There is a piece just posted today in Fast Company entitled “The mindset shift you need in order to stop your inner voice from sabotaging you”.
In the article, author Lydia Fenet reflects on how “Imposter Syndrome” can often sneak up on us in our professional lives. Specifically she makes the important point of pausing to consider whether you are listening to what colleagues are actually saying or if you are listening to what you *think* they are saying. Read the article for the example – great content to ponder on your entrepreneurial journey.
According to a recent survey by human resources software company Gusto, in 2020 and 2021, startups led by women accounted for 49 percent of all new ventures, compared to just 28 percent in 2019. Despite this growth, only 2.1 percent of venture capital funding went to women-led businesses in 2022. This is despite the fact that women-led companies, according to a Boston Consulting Group study, return 150 percent more on average for every dollar invested in them than businesses led by men.
This article in Newsweek profiles five women founders who are making strides in varied industries such as footwear, healthcare, food and beverage, tabletop games and technology. Their stories inspire while also offering useful tips on how to navigate the initial hurdles of entrepreneurship.
Women entrepreneurs in the US have the traction and opportunities available today due in part to women who began to blaze the trail dating as far back as the mid-1700s. This article from History.com shares the stories of seven of these women – many of whom launched businesses that survived for a century or longer!
Great Place to Work is a global leader in analyzing and reporting on workplace culture. They partnered with Fortune magazine to publish a study that analyzed feedback from over a half a million women to determine the most female-friendly companies (organizations with > 1,000 employees). Number one on the list was Hilton and was surprisingly followed by many companies in the financial and tech sectors. Perhaps positive change is finally underfoot! This article in CEO magazine shares the list in greater detail.
As the world emerges from the COVID pandemic, most employers – especially those that manage knowledge workers – have had to contemplate what the future of the office looks like in terms of in-person versus at-home expectations. This new hybrid model is an interesting one when it comes to the impact on women in the workforce. This article in Talent Management shares four important ways that business leaders can build hybrid workplaces that support their organizations’ diversity goals and encourage the advancement of women into leadership roles.
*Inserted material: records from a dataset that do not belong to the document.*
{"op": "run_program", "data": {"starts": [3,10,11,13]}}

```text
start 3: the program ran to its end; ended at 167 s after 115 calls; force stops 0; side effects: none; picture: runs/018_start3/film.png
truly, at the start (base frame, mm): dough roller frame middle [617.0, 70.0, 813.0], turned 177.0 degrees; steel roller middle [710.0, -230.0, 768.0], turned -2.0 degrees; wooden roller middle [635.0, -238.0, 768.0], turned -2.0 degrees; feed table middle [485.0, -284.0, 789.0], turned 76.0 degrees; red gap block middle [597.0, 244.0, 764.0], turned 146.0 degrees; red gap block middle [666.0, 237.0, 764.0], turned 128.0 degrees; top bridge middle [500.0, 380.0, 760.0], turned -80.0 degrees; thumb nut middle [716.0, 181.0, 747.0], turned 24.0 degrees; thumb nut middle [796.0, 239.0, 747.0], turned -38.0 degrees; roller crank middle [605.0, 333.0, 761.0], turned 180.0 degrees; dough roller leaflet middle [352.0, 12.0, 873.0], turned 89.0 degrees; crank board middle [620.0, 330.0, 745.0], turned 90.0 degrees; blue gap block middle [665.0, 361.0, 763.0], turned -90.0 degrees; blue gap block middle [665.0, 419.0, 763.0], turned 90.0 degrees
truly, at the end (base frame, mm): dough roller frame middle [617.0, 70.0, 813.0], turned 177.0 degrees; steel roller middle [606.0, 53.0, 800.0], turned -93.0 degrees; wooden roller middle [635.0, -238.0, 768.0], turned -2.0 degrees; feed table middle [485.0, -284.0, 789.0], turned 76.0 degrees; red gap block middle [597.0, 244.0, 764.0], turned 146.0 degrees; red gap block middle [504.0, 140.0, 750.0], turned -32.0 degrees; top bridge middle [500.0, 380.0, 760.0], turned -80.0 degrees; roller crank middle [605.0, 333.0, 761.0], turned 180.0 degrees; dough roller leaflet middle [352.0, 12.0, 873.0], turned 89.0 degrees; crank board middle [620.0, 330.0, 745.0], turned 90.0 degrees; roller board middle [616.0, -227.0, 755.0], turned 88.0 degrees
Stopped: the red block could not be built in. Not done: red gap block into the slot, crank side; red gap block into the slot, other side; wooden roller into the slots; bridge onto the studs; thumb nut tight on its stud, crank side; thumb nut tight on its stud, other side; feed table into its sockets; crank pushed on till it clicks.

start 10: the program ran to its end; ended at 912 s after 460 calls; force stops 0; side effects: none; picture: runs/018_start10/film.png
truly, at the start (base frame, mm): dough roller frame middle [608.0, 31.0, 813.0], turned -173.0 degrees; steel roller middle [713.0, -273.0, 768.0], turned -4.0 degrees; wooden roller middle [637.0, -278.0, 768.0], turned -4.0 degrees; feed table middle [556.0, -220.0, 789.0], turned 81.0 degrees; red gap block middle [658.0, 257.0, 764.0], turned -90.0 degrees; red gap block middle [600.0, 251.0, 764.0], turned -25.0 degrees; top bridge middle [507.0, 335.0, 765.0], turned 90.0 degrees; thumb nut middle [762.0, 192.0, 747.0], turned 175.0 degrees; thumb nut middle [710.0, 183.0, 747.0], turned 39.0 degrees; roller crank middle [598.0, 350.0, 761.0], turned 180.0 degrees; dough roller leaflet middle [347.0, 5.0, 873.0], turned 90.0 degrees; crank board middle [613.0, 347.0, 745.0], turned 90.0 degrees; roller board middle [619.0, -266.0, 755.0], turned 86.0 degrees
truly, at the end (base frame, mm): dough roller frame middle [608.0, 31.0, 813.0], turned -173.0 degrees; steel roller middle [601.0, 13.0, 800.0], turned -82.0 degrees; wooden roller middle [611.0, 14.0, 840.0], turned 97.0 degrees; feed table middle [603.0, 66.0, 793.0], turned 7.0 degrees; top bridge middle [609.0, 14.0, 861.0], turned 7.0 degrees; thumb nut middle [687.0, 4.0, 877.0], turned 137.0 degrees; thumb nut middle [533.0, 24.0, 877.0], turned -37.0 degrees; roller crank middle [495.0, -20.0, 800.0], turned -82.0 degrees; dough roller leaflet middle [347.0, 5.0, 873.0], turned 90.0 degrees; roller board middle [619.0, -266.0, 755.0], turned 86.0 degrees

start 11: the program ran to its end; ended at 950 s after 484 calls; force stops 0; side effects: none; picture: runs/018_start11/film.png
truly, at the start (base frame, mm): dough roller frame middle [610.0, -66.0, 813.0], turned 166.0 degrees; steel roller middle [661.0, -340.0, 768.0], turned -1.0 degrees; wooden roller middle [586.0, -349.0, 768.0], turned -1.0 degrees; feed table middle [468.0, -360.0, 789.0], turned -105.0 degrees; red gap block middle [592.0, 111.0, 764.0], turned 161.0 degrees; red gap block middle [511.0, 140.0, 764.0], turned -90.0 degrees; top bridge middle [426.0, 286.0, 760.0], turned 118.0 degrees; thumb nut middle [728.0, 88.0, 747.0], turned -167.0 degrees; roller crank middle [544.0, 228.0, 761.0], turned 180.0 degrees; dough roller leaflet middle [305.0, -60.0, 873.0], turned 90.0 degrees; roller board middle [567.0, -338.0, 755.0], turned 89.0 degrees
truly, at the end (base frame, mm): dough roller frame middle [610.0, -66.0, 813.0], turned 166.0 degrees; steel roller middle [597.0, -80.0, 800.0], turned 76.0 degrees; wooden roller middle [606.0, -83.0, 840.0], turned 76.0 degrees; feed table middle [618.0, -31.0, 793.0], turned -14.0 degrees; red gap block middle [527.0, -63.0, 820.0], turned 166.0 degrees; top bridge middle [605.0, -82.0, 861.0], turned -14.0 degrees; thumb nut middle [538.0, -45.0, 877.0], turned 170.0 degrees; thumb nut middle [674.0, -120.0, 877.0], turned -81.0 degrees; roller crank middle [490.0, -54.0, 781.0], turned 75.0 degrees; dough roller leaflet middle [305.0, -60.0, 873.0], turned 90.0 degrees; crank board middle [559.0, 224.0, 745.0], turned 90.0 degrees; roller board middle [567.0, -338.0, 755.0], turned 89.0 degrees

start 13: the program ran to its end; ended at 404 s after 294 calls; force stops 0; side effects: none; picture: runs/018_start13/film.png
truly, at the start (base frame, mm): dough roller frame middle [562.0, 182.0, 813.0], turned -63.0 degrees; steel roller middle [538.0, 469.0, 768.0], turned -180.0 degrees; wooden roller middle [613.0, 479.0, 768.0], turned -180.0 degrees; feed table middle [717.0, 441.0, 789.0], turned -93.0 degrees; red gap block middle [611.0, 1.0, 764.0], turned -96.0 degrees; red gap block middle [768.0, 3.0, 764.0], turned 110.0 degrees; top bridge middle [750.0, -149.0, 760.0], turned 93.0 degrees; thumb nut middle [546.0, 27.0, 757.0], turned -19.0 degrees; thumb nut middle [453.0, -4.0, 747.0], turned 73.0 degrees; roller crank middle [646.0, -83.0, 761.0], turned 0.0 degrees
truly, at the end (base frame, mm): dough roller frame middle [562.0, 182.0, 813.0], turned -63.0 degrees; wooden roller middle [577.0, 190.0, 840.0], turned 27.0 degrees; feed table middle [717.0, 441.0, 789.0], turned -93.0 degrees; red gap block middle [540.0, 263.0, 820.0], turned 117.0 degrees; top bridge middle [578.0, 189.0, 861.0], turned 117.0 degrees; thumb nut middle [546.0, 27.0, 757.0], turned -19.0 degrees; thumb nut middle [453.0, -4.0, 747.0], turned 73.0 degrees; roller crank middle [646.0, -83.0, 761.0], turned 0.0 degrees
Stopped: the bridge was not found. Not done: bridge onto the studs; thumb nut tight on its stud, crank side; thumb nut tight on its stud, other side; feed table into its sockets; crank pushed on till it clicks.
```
Tiffany James , a 27-year-old African American woman from New York City, is the founder of Modern Blk Girl, which helps educate women on how they can build wealth through investing. James was inspired to launch this venture and share her knowledge after she turned a $10,000 starting investment in the stock market into $2 million in just 2 years. Read more about her investing journey and her commitment to educating women about building wealth in this article in Black Enterprise.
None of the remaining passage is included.